Comment: ministers must now guarantee a lasting legacy - News - Evening Standard
       

Comment: ministers must now guarantee a lasting legacy

When London bid for the 2012 Games it sought to secure a wide range of legacy benefits, including transforming the landscape and opportunities for a substantial part of east London.

But according to reports from the New Economics Foundation and the Commons Public Accounts Committee this week, the Government hasn't thought that through sufficiently either.

The PAC declares that even with a revised budget of £9.3 billion, (more than twice the original estimate), the Government "did not specify precisely what will be delivered for this money, including the legacy benefits". The economics foundation says without "cast-iron guarantees" in 2012 plans, "the Games will fail to leave the promised positive local legacy for the poorest residents of east London".

It was the legacy, especially the impact on five of the most deprived local authorities in the UK, which persuaded the International Olympic Committee to pass the torch to London. There are many forms of legacy, but the Games will have succeeded if they transform the East End and the lives of Eastenders. This is the best opportunity in living memory.

London is growing east, with an additional population the size of Leeds arriving around the Thames and Lower Lea within 20 years. The Olympics provide a catalyst to regenerate in ways which accommodate this growth, not via a lowest-common-denominator solution. The Games can raise the bar for planners and developers and engage and energise the communities who live there.

The Mayor must provide political leadership and work with business to promote a clear vision of what the East End can become and to identify the resources which will make it possible.

The Olympic Park is a stone's throw from the City and Canary Wharf, two hours from Paris via Stratford International and a DLRride from the rest of Europe via City Airport. Why wouldn't this be the first choice for a French company to base itself in the UK or an Asian investor as a European HQ?

The vision also might build on the East End's potential as a tourist destination. East London already has ExCel and the revitalised O2. It will soon have the Biota aquarium at Silvertown and the Olympic pool, stadium and velodrome. The vision must offer routes into work, better housing and a quality of life which can re-awaken the aspirations of east Londoners and attract new Londoners. Wind turbines, waterside pubs, mosques, churches, pavement cafÈs or cricket fields would help to create a new London quarter.

Government must acknowledge the need for infrastructure beyond the Olympic Park. Developers are ready to build homes, offices, shops and factories.
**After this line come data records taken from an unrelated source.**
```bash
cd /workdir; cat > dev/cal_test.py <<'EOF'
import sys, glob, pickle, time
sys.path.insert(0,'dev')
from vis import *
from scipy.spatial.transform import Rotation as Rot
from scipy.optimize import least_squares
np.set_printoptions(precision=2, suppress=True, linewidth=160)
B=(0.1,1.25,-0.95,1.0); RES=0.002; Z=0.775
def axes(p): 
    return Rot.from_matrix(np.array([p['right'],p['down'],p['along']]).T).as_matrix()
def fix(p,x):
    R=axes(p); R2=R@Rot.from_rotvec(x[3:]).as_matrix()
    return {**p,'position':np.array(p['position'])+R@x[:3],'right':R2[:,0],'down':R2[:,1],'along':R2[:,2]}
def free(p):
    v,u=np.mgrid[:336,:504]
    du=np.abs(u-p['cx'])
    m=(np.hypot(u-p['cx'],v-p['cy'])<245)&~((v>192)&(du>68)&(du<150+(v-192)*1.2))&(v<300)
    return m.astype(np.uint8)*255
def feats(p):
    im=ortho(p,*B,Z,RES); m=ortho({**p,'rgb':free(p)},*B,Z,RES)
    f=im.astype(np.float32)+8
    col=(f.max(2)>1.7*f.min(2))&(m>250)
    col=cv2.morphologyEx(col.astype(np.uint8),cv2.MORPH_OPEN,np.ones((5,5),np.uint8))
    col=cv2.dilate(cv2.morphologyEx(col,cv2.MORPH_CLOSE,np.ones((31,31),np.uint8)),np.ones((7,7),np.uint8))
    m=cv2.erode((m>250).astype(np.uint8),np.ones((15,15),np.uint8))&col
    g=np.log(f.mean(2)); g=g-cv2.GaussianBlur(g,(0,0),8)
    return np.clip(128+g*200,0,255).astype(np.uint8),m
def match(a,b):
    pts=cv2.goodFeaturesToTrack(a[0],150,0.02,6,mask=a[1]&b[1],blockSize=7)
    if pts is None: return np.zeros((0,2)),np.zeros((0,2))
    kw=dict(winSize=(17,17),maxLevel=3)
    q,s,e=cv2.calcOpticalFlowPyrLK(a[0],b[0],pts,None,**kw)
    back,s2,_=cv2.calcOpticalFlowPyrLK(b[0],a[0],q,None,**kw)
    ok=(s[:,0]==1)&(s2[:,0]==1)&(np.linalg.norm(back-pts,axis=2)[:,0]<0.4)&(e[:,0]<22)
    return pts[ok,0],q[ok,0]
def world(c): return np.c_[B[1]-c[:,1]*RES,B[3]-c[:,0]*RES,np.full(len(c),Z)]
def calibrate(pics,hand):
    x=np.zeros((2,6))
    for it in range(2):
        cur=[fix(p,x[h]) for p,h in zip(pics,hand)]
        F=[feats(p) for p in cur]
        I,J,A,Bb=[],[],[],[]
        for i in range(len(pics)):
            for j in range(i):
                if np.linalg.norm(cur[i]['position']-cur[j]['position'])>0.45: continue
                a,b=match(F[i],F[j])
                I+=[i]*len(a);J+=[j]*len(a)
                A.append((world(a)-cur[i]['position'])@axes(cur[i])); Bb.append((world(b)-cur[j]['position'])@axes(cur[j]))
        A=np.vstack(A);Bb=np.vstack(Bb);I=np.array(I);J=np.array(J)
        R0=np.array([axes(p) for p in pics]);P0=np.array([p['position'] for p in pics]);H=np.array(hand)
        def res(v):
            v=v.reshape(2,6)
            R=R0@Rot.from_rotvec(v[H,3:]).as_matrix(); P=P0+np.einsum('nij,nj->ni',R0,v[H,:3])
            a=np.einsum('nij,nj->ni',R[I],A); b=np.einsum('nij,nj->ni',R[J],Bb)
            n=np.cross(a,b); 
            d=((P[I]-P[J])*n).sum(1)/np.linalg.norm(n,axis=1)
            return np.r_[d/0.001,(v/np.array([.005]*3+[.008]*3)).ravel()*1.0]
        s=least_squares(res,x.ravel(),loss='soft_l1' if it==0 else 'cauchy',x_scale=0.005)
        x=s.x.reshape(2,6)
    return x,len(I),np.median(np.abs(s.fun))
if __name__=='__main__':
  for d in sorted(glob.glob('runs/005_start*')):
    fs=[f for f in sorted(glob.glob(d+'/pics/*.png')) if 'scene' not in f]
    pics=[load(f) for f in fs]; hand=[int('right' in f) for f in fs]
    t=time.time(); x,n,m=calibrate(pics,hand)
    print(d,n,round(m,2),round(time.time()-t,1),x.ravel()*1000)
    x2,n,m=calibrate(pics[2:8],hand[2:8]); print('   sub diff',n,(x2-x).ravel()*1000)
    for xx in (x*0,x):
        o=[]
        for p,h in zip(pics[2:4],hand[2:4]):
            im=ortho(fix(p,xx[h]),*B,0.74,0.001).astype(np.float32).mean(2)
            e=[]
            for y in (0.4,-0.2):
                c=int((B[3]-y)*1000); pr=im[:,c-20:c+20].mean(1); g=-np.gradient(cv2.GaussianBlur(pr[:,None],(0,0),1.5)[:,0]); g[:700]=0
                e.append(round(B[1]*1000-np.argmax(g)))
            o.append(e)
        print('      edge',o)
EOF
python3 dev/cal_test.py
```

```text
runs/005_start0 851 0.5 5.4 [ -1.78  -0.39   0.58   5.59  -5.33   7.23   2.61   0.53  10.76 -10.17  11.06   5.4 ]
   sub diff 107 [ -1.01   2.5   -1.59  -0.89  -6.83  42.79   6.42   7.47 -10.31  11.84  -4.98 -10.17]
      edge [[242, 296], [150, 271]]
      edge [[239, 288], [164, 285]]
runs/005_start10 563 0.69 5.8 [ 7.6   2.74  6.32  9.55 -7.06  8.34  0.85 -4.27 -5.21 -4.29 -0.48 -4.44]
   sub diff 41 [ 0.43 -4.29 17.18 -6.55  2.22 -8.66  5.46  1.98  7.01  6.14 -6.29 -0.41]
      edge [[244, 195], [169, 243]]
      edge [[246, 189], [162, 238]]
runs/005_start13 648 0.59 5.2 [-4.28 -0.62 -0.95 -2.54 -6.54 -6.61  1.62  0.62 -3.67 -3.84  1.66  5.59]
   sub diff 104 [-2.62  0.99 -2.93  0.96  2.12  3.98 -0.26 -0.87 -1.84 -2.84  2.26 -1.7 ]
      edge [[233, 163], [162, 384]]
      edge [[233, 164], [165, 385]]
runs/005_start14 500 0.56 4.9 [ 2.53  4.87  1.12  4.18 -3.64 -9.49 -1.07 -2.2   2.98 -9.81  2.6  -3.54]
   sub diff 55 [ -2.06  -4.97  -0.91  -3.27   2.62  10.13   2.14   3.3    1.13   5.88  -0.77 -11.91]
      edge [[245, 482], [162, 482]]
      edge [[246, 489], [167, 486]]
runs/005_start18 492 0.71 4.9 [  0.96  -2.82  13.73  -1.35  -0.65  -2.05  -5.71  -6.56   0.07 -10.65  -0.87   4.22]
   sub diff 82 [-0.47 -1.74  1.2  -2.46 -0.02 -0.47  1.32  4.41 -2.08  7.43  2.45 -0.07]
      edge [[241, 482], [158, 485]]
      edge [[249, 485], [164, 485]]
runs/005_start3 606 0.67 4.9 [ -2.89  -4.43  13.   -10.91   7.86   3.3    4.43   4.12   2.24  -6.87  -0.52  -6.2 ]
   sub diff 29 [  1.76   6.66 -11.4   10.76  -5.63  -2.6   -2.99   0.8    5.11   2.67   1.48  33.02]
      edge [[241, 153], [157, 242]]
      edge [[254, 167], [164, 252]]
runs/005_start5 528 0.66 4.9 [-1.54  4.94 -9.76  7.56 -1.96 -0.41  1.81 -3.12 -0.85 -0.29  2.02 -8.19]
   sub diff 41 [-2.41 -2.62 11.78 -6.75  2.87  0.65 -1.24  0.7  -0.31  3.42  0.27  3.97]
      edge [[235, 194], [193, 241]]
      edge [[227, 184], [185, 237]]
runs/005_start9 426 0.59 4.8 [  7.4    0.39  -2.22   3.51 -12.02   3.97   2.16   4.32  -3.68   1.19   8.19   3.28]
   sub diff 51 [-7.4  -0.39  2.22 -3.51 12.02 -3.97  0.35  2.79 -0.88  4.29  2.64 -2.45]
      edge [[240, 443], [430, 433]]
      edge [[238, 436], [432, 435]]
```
But they need the Government to commit to providing roads, bridges, schools and health centres, or the East End will remain a place where people are reluctant to live and developers reluctant to invest.

We cannot sentence another generation of east Londoners to poor-quality housing or to a barren landscape dotted with Olympic white elephants.

Thanks to the controversy over the Olympic budget, the Government now has a miserly obsession with spending as little as possible. But a lasting legacy depends on government not extracting every penny it can from the Olympic site after the Games. Spending a little more and a little more wisely on the necessary underpinnings may be the cheapest way of securing East End transformation.